Additionally, since the organic/inorganic composite layer involving
microfine pores is attached to both sides of the membrane, a
jelly-roll structure fabricated using this membrane may exhibit
superior buffer effects on expansion and contraction of an
electrode during charge/discharge thereof, thereby inhibiting
deformation of the jelly-roll structure and internal accumulation
of a stress which may be induced by the expansion and contraction.
Furthermore, the composite layer in the membrane contains an
inorganic substance to increase strength of the membrane, thus
enhancing safety of a battery against external force.
[0017] In step (a), an organic/inorganic composite layer including
inorganic particles and an organic polymer as a binder may be
formed on both sides of a porous substrate.
[0018] Such organic/inorganic composite layer may be, for example,
fabricated by coating the porous substrate with a mixture of the
inorganic particles and the organic polymer. The coating process
may be conducted by any conventional method including, for example,
dip coating, die coating, roll coating, comma coating and/or a
combination of two or more thereof.

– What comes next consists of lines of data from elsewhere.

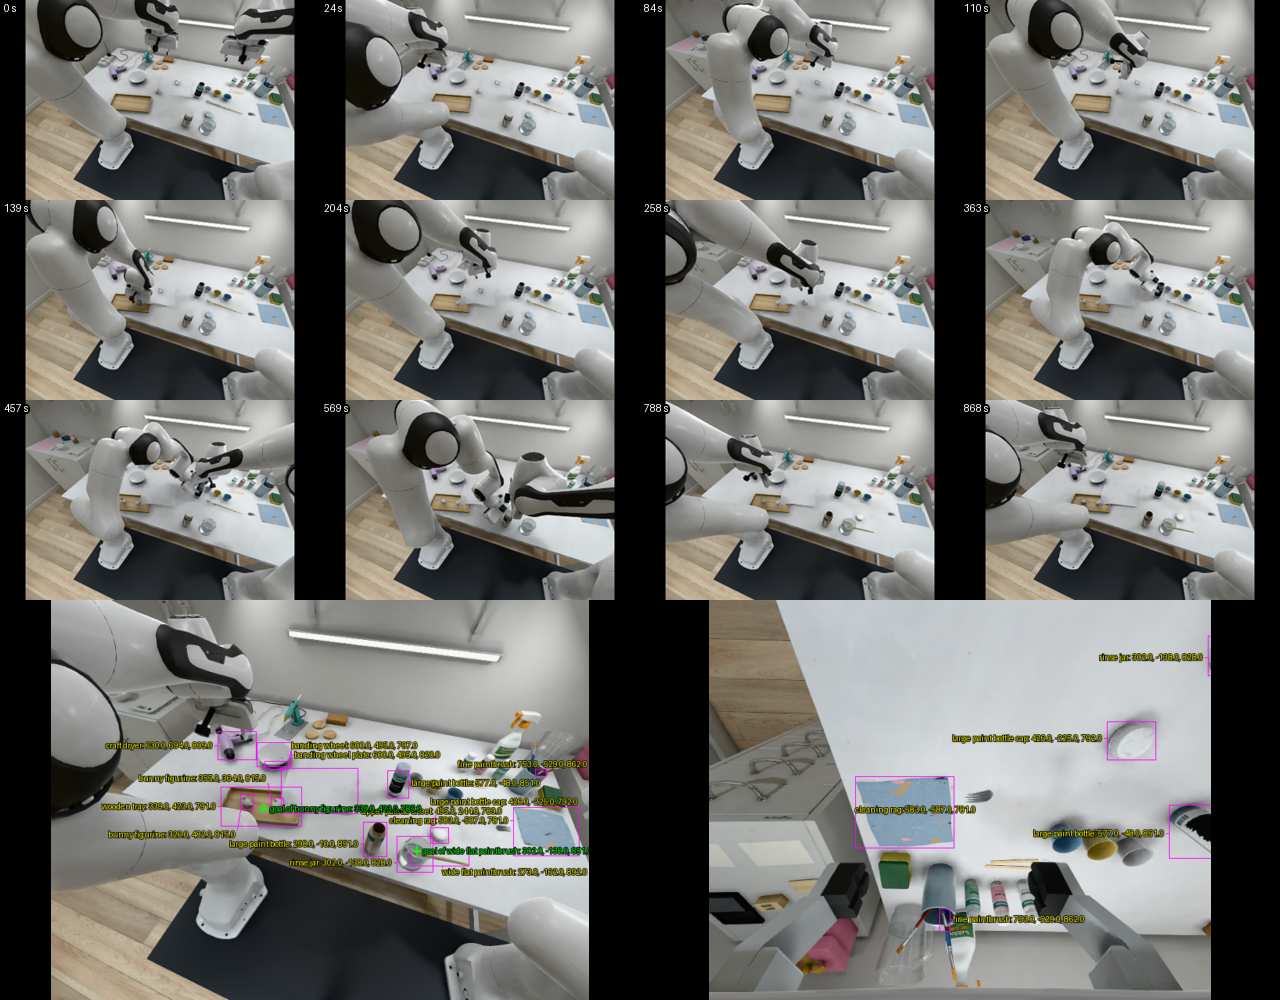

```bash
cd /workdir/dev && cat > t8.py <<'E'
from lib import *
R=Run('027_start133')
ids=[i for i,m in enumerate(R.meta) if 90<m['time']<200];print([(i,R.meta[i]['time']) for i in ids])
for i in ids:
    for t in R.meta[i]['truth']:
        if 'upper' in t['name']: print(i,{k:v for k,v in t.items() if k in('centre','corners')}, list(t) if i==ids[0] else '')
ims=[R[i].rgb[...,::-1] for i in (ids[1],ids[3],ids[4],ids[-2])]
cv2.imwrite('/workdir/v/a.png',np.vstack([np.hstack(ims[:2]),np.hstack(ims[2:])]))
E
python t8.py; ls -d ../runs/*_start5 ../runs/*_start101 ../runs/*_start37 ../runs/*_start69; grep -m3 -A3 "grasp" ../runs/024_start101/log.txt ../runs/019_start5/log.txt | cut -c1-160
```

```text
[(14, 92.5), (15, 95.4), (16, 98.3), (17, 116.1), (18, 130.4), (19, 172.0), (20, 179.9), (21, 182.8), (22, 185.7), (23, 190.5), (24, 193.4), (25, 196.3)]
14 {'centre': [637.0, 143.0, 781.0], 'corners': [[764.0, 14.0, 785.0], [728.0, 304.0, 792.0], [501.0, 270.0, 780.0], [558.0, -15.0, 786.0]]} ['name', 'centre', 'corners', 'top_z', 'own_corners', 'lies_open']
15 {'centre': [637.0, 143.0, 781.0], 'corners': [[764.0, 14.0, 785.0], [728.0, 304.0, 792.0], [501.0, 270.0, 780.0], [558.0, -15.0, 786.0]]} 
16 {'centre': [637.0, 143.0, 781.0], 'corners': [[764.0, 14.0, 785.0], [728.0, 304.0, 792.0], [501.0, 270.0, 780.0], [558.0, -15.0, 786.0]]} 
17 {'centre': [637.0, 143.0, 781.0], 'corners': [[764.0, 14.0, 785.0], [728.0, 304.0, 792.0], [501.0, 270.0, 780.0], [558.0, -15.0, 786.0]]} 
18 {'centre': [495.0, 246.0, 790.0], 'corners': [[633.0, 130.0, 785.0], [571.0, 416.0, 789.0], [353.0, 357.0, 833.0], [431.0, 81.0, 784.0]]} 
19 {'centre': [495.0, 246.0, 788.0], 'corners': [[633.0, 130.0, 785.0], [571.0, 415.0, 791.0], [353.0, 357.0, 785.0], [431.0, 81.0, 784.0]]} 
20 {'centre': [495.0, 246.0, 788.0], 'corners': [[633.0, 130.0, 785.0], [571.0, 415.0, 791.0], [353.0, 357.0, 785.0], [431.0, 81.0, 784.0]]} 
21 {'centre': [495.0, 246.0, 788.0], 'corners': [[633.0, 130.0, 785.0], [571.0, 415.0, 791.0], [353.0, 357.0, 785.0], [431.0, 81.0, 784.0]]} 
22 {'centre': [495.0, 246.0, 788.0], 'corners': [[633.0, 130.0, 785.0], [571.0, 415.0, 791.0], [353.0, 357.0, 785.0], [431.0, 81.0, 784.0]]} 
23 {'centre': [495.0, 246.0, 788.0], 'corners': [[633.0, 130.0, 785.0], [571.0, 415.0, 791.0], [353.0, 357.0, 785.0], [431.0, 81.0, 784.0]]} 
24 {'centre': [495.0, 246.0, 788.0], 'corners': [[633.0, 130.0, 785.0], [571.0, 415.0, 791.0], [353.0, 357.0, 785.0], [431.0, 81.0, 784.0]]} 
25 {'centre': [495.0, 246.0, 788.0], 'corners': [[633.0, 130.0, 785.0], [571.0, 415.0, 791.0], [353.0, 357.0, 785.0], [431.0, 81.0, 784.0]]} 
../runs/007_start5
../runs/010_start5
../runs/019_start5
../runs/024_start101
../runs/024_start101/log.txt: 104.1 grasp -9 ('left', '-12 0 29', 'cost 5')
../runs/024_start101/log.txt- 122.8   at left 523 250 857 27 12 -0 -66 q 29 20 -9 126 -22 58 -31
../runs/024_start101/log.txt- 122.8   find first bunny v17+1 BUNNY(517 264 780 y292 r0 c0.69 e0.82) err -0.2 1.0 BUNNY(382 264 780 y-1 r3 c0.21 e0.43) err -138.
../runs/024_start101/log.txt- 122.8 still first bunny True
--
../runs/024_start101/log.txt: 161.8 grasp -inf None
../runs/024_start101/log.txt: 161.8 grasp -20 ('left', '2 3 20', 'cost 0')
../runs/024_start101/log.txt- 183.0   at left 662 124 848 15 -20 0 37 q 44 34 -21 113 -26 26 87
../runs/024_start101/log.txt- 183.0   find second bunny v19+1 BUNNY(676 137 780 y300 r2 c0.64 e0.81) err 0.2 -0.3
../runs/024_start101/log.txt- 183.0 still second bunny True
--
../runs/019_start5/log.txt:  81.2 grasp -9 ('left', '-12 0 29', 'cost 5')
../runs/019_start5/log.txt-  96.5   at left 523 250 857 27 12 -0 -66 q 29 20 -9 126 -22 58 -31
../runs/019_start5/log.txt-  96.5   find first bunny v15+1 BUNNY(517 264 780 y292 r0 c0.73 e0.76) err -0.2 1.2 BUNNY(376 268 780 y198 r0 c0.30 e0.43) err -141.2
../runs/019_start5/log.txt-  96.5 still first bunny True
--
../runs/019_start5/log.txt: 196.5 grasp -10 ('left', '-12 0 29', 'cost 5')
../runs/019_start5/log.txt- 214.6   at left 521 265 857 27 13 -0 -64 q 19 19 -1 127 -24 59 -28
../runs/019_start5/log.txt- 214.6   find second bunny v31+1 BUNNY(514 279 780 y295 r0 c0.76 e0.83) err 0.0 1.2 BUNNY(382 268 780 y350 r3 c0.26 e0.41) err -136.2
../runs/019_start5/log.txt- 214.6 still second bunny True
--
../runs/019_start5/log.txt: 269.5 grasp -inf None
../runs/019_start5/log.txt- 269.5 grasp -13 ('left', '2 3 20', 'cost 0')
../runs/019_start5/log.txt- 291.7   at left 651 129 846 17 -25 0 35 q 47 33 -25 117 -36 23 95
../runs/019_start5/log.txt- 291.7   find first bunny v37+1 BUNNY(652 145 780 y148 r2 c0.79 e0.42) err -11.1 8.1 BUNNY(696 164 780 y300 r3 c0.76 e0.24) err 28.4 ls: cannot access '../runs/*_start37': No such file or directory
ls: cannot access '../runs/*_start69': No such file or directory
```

Dip coating may be particularly
preferred.
[0019] The organic/inorganic composite layer includes microfine
pores to provide thickness flexibility, which in turn, exhibits
favorable buffer effects when the electrode is expanded. The
microfine pore may be generated by a space between the inorganic
particles and/or formed during solvent evaporation in forming the
organic/inorganic composite layer. For the latter, relatively small
inorganic particles may be added.
BRIEF DESCRIPTION OF THE DRAWINGS
[0020] The above and other objects, features and other advantages
of the present invention will be more clearly understood from the
following detailed description taken in conjunction with the
accompanying drawings, in which:
[0021] FIG. 1 schematically depicts graphs illustrating measured
results of increases in charge/discharge capacity and thickness of
a battery having a membrane with a coating layer, compared to a
battery having a membrane without a coating layer, in accordance
with Experimental Example 1 of the present invention; and
[0022] FIG. 2 schematically depicts graphs illustrating results of
evaluating mechanical properties of a battery having a membrane in
accordance with Experimental Example 2 of the present
invention.
DETAILED DESCRIPTION OF PREFERRED EMBODIMENTS
[0023] An exemplary embodiment of a process for fabricating the
coated composite membrane as described in Step (a) includes:
[0024] (i) dissolving an organic polymer, which is capable of
inducing a binding force between inorganic particles and adhesion
of the inorganic particles to a surface of a substrate, in a
solvent (`first solvent`) to prepare a solution;
[0025] (ii) adding the inorganic particles to the prepared solution
to prepare an organic/inorganic coating solution;
[0026] (iii) immersing a porous substrate in the coating solution
through dip-coating, so as to form coating layers on both sides of
the porous substrate; and
[0027] (iv) removing the solvent to produce an organic/inorganic
composite layer having microfine pores.
[0028] The composite membrane fabricated by the above process has
the organic/inorganic composite layers coated on both sides of the
porous substrate so as to have enough microfine pores, thereby
buffering contraction and/or expansion of an electrode during
charge and discharge and inhibiting deformation of an electrode
assembly. In addition, since the organic/inorganic composite layer
is formed through dip-coating, this fabrication process is simpler
than a roll-coating process and has merits of decreased damage to
the inorganic particles and/or the porous substrate while forming a
uniform coating layer.
[0029] In step (i), the organic polymer is not particularly
restricted so long as it may facilitate binding of the inorganic
particles and combine the inorganic particles with the porous
substrate. For example, the organic polymer may include at least
one selected from a group consisting of: polyvinylidenefluoride
(PVdF); polyvinylidenefluoride-co-hexafluoropropylene;
polyvinylidenefluoride-co-trichloroethylene; polyvinylidenefluoride
chlorotrifluoroethylene (PVdF-CTFE); polymethyl methacrylate;
polyacrylonitrile; polyvinylpyrrolidone; polyvinylacetate;
polyethylene-co-vinylacetate copolymer; polyethyleneoxide;
cellulose acetate; cellulose acetate butyrate; cellulose acetate
propionate; cyanoethylpullulan; cyanoethyl polyvinylalcohol;
cyanoethyl cellulose; cyanoethyl sucrose; pullulan; carboxylmethyl
cellulose; acrylonitrile-styrene-butadiene copolymer; and
polyimide, which is used alone or in combination with two or more
thereof. The organic polymer may be PVdF or PVdF-CTFE. PVdF-CTFE
which has superior adhesiveness to inhibit swelling caused by
heating, short circuit and the like is more preferred.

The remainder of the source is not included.